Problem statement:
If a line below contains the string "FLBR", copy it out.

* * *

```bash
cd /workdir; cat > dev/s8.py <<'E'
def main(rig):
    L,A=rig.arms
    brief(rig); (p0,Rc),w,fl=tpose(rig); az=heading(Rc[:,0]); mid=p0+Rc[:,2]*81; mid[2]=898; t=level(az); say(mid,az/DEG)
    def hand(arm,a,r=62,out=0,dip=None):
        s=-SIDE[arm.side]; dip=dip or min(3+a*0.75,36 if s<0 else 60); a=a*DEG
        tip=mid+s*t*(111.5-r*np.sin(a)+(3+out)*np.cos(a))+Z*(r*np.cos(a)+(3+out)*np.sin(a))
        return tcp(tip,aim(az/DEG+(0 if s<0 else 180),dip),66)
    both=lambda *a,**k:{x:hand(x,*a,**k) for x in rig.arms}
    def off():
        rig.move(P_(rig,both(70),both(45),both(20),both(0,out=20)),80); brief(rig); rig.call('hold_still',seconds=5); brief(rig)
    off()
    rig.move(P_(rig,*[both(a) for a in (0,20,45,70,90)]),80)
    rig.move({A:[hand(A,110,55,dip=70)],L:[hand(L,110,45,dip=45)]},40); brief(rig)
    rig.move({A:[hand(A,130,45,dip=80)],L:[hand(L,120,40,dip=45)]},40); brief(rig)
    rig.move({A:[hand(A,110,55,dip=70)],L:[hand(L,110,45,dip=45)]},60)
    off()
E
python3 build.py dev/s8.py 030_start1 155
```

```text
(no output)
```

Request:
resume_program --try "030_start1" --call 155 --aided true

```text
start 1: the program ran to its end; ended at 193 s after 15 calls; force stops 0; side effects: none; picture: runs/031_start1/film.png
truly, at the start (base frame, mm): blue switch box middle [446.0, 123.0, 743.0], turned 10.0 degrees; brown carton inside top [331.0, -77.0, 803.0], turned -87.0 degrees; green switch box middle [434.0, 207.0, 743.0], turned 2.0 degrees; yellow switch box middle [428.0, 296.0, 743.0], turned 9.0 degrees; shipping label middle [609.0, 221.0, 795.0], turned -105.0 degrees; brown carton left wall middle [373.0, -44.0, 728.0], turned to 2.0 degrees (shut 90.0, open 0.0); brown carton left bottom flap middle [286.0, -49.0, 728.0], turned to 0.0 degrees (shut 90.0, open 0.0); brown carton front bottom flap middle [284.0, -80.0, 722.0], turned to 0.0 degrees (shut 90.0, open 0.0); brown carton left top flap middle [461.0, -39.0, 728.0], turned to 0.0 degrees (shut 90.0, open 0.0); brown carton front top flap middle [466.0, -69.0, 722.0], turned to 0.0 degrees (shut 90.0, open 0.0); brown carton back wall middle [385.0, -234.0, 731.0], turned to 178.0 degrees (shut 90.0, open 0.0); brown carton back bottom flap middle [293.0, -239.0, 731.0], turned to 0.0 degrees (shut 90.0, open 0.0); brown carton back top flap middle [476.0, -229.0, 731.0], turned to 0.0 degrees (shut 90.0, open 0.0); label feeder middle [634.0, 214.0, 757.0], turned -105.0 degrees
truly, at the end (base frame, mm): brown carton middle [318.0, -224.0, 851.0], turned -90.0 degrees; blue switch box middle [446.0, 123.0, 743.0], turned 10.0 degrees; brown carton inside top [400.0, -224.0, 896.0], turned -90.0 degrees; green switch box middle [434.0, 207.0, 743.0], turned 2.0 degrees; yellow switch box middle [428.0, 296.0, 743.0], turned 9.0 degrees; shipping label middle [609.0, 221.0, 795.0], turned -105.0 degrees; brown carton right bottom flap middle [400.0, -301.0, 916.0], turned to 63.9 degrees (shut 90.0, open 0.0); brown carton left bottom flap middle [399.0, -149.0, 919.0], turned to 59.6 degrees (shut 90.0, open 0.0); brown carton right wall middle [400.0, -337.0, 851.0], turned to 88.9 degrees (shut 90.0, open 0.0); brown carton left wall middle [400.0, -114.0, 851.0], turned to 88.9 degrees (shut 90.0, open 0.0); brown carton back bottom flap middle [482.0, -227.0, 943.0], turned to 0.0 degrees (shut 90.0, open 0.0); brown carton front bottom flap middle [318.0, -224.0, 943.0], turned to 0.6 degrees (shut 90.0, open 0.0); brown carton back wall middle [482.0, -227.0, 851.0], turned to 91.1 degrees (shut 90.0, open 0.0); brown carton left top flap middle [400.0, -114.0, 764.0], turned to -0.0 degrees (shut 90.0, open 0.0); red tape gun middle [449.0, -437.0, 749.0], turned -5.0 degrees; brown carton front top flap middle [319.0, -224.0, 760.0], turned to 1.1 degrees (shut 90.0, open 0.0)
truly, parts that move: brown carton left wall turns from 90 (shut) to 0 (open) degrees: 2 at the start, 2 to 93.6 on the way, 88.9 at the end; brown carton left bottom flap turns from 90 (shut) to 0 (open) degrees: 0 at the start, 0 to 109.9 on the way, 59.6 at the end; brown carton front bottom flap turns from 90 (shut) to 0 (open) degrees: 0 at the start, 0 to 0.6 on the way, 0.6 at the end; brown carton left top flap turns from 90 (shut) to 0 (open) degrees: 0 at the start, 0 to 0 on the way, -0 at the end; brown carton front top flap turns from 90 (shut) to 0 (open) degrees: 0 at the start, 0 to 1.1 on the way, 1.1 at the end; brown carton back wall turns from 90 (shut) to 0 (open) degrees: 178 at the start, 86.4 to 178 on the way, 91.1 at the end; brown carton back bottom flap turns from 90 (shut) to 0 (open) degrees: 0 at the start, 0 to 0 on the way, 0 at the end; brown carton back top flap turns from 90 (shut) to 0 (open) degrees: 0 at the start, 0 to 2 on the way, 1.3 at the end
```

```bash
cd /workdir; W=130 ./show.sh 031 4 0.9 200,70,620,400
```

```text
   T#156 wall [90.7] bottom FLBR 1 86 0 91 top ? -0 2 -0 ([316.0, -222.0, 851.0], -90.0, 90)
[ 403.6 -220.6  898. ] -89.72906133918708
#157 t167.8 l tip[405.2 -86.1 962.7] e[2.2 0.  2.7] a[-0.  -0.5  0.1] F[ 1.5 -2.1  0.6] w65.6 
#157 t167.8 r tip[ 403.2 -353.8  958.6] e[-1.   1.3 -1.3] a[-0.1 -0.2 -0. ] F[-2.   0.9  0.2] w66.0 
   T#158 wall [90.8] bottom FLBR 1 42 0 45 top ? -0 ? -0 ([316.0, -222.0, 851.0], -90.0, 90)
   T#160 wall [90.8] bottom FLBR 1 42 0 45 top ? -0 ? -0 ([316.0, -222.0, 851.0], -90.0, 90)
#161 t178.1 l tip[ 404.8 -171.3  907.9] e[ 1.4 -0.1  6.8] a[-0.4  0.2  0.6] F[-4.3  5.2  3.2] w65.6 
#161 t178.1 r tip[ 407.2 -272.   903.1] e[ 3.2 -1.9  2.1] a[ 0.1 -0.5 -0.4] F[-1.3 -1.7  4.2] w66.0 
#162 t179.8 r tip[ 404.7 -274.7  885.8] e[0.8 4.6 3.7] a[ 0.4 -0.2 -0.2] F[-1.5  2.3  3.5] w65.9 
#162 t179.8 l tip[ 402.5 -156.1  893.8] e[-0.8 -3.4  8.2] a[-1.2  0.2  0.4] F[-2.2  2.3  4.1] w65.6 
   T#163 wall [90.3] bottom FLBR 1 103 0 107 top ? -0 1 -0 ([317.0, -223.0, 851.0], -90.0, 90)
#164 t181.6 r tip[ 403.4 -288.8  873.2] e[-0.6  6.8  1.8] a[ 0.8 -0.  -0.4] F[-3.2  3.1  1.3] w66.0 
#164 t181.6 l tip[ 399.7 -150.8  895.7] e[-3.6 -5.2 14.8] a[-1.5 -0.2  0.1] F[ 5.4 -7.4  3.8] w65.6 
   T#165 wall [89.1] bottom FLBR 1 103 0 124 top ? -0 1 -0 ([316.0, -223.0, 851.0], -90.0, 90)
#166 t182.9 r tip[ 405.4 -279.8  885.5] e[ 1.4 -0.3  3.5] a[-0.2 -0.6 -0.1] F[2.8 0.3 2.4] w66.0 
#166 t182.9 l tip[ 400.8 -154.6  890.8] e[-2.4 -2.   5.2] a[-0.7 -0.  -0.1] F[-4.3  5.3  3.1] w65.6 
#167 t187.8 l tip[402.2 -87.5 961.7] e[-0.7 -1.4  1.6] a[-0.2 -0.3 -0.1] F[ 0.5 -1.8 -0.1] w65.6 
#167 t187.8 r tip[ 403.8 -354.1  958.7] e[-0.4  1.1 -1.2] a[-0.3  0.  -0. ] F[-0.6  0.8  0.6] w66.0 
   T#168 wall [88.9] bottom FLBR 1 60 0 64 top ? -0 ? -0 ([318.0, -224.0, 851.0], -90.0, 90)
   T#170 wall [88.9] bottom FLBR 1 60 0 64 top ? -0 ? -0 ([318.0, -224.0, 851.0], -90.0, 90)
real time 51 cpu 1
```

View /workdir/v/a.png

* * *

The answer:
   T#156 wall [90.7] bottom FLBR 1 86 0 91 top ? -0 2 -0 ([316.0, -222.0, 851.0], -90.0, 90)
   T#158 wall [90.8] bottom FLBR 1 42 0 45 top ? -0 ? -0 ([316.0, -222.0, 851.0], -90.0, 90)
   T#160 wall [90.8] bottom FLBR 1 42 0 45 top ? -0 ? -0 ([316.0, -222.0, 851.0], -90.0, 90)
   T#163 wall [90.3] bottom FLBR 1 103 0 107 top ? -0 1 -0 ([317.0, -223.0, 851.0], -90.0, 90)
   T#165 wall [89.1] bottom FLBR 1 103 0 124 top ? -0 1 -0 ([316.0, -223.0, 851.0], -90.0, 90)
   T#168 wall [88.9] bottom FLBR 1 60 0 64 top ? -0 ? -0 ([318.0, -224.0, 851.0], -90.0, 90)
   T#170 wall [88.9] bottom FLBR 1 60 0 64 top ? -0 ? -0 ([318.0, -224.0, 851.0], -90.0, 90)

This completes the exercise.